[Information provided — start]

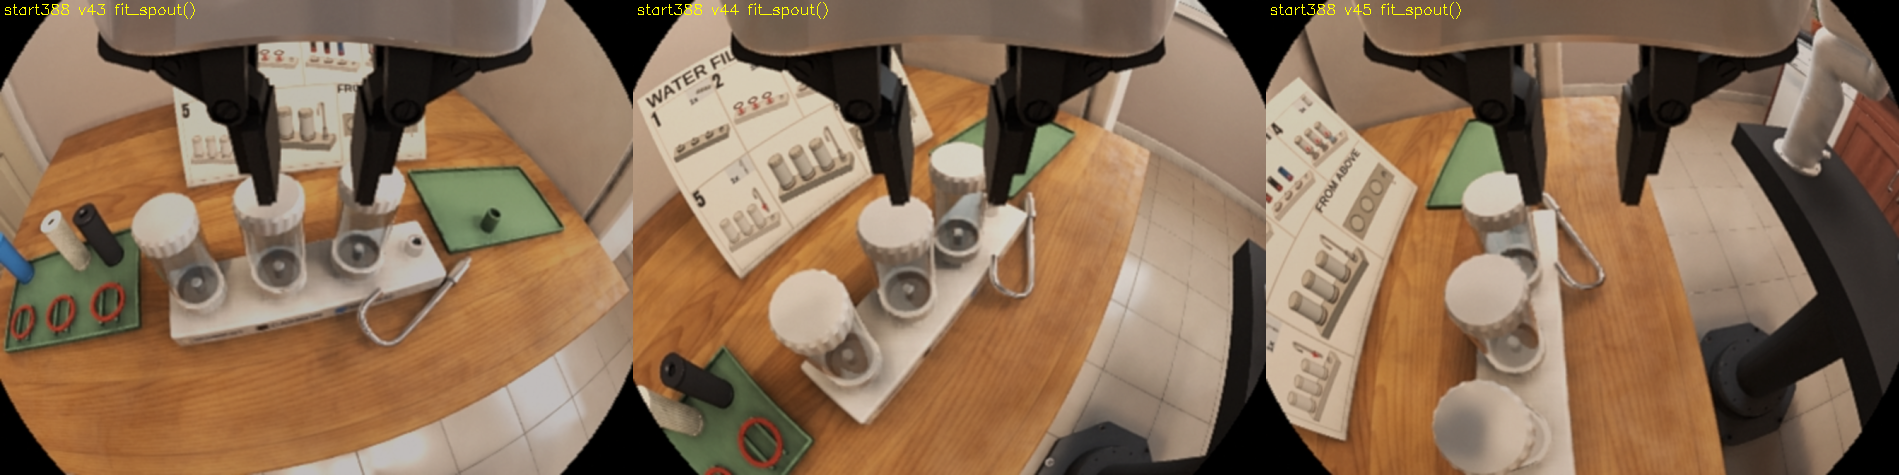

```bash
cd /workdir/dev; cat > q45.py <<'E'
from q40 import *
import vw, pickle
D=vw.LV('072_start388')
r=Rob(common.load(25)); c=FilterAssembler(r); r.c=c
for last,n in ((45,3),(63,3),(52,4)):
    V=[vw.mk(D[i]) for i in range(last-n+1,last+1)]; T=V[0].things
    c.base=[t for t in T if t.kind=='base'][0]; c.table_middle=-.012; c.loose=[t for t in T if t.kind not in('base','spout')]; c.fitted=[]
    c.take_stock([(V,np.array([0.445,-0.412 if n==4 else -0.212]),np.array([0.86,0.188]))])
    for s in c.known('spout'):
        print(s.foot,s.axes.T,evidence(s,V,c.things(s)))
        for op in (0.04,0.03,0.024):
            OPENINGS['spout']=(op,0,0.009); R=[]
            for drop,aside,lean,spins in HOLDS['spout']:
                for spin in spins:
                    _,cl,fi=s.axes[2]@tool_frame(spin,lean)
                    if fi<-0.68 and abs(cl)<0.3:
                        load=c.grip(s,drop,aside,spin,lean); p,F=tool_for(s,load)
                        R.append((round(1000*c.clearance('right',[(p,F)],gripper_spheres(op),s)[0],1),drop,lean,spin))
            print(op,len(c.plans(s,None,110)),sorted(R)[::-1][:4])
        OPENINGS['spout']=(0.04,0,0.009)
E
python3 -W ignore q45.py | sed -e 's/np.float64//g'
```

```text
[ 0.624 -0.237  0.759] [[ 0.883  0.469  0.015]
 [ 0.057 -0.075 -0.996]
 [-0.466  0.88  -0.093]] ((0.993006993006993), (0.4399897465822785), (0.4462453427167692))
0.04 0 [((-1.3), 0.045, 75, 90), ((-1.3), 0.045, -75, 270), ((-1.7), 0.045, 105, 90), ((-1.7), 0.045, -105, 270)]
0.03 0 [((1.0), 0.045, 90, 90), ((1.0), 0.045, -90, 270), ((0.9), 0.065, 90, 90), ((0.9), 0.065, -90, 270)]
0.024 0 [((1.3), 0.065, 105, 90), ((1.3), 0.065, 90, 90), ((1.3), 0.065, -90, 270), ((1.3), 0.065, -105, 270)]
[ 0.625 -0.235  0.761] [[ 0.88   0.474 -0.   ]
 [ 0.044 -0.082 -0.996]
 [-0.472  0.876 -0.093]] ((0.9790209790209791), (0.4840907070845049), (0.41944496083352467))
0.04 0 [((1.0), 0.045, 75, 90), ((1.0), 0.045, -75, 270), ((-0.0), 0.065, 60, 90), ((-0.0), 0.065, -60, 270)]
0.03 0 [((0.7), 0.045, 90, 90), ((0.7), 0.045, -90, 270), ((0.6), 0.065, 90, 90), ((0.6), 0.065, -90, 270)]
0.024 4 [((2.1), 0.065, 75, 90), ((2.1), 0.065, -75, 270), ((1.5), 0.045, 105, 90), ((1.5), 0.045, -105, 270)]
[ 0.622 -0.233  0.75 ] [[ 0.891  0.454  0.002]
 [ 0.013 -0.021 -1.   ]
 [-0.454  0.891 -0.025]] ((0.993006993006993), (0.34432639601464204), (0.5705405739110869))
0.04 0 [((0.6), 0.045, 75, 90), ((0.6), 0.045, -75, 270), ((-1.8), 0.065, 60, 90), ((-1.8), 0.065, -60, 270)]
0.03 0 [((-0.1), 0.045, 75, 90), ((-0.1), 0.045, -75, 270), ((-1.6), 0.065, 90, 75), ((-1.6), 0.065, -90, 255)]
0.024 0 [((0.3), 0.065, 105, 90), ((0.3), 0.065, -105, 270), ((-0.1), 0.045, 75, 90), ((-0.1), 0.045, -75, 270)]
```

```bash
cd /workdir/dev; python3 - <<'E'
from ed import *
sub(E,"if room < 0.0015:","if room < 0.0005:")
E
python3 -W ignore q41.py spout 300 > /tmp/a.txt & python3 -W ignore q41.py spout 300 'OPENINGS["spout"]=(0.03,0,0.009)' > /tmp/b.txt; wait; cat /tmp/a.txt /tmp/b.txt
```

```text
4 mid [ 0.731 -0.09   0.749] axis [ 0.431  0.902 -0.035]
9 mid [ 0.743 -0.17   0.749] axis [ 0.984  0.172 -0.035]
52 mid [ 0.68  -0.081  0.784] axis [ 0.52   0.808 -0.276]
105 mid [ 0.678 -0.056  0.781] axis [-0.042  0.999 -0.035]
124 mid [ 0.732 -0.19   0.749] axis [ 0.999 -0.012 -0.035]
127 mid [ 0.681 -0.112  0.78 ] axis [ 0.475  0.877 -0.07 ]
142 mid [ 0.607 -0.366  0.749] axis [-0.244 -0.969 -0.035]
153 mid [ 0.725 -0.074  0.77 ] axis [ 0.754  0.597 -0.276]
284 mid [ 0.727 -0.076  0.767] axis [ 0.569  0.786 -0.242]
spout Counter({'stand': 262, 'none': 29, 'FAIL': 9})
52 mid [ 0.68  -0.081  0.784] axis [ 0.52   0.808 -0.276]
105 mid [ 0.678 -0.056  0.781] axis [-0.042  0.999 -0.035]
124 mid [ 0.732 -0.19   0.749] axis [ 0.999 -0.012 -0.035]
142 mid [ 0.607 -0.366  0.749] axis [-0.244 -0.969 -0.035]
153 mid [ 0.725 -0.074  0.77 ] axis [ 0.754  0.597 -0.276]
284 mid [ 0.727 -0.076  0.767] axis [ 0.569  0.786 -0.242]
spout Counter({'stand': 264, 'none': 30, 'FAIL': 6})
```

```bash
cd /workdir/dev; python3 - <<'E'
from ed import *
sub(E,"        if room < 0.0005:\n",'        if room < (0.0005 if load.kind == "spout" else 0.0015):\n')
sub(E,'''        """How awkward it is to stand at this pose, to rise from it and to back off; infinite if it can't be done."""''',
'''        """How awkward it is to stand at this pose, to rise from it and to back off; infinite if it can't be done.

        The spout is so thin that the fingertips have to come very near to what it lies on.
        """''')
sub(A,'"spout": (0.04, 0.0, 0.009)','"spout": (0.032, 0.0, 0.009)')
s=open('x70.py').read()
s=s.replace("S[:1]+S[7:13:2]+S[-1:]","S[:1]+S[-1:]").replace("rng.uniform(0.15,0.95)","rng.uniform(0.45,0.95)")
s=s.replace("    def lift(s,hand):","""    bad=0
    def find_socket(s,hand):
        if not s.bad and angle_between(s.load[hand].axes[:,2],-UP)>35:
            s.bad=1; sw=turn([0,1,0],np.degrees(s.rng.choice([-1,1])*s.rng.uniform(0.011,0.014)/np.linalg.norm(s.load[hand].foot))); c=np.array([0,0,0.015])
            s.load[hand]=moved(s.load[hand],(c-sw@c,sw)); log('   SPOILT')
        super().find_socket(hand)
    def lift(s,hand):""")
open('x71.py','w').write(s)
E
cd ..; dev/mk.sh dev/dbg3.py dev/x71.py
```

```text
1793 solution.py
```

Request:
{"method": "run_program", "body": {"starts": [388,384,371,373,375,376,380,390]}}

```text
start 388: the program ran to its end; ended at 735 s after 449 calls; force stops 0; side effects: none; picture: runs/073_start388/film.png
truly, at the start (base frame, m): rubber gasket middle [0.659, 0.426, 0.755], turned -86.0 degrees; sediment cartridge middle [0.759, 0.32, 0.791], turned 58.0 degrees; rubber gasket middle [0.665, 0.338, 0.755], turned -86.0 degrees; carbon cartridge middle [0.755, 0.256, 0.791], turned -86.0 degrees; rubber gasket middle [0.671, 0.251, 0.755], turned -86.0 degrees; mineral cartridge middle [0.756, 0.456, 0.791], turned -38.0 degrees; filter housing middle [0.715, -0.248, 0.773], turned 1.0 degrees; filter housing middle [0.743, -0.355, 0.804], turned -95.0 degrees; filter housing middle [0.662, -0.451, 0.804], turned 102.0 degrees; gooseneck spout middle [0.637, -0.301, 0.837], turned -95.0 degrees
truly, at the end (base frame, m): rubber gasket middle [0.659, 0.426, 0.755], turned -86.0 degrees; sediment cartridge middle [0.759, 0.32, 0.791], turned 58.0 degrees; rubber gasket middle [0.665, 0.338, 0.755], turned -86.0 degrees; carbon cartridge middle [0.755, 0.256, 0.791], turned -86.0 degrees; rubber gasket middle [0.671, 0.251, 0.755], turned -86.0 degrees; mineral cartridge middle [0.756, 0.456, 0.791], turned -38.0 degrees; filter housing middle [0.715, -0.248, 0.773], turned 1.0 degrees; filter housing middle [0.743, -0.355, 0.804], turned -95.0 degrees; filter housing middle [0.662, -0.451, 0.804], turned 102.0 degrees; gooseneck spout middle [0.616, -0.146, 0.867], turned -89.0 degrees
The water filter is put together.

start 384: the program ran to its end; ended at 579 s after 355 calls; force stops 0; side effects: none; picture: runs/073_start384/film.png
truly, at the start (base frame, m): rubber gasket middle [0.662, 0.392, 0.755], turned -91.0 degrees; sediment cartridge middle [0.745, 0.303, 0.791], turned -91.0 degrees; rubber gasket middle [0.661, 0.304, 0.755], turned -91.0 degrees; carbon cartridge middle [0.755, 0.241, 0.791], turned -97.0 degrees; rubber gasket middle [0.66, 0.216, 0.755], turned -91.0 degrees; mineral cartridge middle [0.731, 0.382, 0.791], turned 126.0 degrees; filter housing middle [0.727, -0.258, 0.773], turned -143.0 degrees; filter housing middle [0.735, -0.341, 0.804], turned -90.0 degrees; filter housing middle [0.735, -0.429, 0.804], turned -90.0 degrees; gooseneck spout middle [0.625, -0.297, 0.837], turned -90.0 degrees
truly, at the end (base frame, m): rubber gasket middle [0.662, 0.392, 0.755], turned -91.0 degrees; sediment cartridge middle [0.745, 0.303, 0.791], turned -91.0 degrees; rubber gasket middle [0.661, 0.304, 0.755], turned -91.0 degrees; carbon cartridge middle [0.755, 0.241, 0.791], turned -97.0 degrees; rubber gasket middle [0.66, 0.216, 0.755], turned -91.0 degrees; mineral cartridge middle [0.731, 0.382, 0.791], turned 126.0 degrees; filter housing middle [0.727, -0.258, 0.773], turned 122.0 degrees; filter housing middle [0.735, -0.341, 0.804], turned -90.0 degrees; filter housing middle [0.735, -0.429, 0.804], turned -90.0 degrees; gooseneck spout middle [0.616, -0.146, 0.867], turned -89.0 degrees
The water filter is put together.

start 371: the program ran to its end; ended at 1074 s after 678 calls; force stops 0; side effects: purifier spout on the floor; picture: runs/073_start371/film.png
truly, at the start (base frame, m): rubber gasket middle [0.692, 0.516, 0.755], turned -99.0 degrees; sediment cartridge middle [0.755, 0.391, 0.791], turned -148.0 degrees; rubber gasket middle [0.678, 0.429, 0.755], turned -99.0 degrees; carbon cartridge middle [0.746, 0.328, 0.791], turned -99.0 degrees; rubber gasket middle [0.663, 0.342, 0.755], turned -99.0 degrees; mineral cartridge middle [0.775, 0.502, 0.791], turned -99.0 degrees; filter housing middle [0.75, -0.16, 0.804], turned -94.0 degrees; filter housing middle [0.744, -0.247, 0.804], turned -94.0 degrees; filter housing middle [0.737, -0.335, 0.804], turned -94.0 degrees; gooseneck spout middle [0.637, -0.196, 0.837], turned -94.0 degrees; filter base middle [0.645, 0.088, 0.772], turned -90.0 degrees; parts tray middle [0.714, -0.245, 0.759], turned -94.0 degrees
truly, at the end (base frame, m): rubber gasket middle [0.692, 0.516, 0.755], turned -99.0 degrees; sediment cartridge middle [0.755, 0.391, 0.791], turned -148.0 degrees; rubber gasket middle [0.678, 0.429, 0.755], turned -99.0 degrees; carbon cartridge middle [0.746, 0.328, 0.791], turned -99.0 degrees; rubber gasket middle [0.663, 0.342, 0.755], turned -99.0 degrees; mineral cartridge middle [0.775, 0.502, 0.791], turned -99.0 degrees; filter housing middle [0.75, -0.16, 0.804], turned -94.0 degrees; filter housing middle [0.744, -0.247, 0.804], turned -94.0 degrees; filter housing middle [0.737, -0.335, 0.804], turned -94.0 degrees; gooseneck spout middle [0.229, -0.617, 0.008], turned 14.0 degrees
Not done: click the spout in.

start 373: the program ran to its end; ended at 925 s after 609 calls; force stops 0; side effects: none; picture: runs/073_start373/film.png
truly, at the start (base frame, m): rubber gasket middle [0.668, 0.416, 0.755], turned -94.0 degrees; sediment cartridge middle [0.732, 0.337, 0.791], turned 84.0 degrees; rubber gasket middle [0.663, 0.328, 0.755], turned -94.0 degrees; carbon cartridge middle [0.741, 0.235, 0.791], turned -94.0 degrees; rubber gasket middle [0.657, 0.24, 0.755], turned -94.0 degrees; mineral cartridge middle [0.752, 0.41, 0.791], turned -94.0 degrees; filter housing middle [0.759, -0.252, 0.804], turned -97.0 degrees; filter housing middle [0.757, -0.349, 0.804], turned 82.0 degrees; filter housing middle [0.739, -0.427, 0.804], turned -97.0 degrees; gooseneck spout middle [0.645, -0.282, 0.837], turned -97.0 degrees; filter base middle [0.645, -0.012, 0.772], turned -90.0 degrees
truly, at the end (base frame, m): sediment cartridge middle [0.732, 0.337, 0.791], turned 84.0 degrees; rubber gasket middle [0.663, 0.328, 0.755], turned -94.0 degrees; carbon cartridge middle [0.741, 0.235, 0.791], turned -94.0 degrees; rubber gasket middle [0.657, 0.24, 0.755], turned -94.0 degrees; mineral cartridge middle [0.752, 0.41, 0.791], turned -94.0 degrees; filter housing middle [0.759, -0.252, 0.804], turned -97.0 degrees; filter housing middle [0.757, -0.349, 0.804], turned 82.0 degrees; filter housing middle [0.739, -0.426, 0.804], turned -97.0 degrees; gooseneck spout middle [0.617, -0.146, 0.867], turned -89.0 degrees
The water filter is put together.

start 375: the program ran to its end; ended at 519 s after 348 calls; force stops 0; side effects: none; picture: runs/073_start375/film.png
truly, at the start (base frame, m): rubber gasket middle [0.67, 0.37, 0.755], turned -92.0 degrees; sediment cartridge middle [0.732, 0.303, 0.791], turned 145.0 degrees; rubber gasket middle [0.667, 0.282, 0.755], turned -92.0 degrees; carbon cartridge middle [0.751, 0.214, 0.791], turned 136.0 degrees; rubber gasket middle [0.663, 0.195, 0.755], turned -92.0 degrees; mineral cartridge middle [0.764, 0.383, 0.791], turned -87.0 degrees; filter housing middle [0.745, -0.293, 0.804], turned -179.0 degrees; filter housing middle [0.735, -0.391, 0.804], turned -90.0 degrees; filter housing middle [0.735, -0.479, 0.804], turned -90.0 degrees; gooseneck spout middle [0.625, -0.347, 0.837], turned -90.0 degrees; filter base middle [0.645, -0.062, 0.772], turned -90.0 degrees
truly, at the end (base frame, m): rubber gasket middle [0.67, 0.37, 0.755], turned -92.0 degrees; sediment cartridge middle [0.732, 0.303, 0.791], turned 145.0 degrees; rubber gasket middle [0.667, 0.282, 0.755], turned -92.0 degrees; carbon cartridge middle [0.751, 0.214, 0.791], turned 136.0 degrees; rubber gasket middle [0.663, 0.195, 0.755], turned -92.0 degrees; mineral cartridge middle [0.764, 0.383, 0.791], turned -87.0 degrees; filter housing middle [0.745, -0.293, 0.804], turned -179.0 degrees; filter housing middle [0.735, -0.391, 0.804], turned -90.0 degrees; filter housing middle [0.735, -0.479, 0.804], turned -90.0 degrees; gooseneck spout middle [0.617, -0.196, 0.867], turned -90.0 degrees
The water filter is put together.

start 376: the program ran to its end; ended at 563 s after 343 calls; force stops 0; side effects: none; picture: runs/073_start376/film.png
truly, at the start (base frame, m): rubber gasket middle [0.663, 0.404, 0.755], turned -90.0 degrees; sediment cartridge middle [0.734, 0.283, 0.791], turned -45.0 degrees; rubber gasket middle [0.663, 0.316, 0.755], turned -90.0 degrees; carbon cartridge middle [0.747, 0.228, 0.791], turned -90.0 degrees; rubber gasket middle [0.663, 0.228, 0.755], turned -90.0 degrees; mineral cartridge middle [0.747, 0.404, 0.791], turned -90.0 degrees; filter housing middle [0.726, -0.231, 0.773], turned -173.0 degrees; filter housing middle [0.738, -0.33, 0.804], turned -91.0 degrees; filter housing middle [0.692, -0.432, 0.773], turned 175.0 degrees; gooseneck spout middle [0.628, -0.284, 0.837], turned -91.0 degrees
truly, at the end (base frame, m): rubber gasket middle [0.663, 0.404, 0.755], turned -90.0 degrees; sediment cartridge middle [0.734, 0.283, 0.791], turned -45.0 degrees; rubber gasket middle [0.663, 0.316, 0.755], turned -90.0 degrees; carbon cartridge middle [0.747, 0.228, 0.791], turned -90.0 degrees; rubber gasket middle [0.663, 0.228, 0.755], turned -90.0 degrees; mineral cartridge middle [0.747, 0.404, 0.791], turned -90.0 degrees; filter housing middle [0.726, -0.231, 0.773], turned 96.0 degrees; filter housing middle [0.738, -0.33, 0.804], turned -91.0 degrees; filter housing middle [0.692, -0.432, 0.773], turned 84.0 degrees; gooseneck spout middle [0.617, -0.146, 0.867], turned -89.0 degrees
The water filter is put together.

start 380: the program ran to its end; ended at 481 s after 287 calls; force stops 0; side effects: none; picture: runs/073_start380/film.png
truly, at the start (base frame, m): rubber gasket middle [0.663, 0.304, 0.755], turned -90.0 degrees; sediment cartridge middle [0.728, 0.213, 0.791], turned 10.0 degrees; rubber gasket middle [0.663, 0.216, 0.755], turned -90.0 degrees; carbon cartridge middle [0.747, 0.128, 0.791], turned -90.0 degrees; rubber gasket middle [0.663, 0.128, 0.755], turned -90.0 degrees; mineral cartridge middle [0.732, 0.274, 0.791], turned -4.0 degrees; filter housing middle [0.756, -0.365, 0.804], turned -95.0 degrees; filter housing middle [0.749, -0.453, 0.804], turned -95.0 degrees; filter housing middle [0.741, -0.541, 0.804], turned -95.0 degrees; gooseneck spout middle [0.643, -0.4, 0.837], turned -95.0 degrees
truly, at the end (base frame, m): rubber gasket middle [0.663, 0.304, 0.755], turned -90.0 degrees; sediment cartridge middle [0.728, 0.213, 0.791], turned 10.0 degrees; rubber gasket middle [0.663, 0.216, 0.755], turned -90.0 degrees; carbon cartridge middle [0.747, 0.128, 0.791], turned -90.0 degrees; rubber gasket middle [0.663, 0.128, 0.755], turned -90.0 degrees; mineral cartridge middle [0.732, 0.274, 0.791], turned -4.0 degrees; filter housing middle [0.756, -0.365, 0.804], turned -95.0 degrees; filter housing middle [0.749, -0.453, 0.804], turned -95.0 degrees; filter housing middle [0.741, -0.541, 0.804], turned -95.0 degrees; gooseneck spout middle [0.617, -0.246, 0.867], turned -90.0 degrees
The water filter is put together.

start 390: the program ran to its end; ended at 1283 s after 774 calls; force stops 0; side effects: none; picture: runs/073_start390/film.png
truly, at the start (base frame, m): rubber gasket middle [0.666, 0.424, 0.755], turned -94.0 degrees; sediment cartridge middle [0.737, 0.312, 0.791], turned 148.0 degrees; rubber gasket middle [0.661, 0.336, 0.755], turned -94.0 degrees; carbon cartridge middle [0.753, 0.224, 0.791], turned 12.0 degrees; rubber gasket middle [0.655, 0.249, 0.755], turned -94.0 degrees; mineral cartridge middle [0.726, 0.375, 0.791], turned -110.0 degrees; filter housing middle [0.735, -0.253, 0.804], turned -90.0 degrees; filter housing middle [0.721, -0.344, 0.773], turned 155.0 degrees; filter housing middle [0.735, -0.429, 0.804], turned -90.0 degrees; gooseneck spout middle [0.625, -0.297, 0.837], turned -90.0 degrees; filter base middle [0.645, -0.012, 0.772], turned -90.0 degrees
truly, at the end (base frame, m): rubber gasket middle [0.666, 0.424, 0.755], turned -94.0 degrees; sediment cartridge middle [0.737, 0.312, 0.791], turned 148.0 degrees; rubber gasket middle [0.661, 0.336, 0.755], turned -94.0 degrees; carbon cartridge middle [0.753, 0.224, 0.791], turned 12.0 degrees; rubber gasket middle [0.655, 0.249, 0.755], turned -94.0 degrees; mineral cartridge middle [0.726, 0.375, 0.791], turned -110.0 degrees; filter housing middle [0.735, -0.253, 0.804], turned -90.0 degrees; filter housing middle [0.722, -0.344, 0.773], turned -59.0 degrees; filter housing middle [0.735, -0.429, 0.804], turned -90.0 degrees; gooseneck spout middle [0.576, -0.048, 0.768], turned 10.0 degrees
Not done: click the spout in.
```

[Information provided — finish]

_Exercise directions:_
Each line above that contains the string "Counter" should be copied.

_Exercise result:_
spout Counter({'stand': 262, 'none': 29, 'FAIL': 9})
spout Counter({'stand': 264, 'none': 30, 'FAIL': 6})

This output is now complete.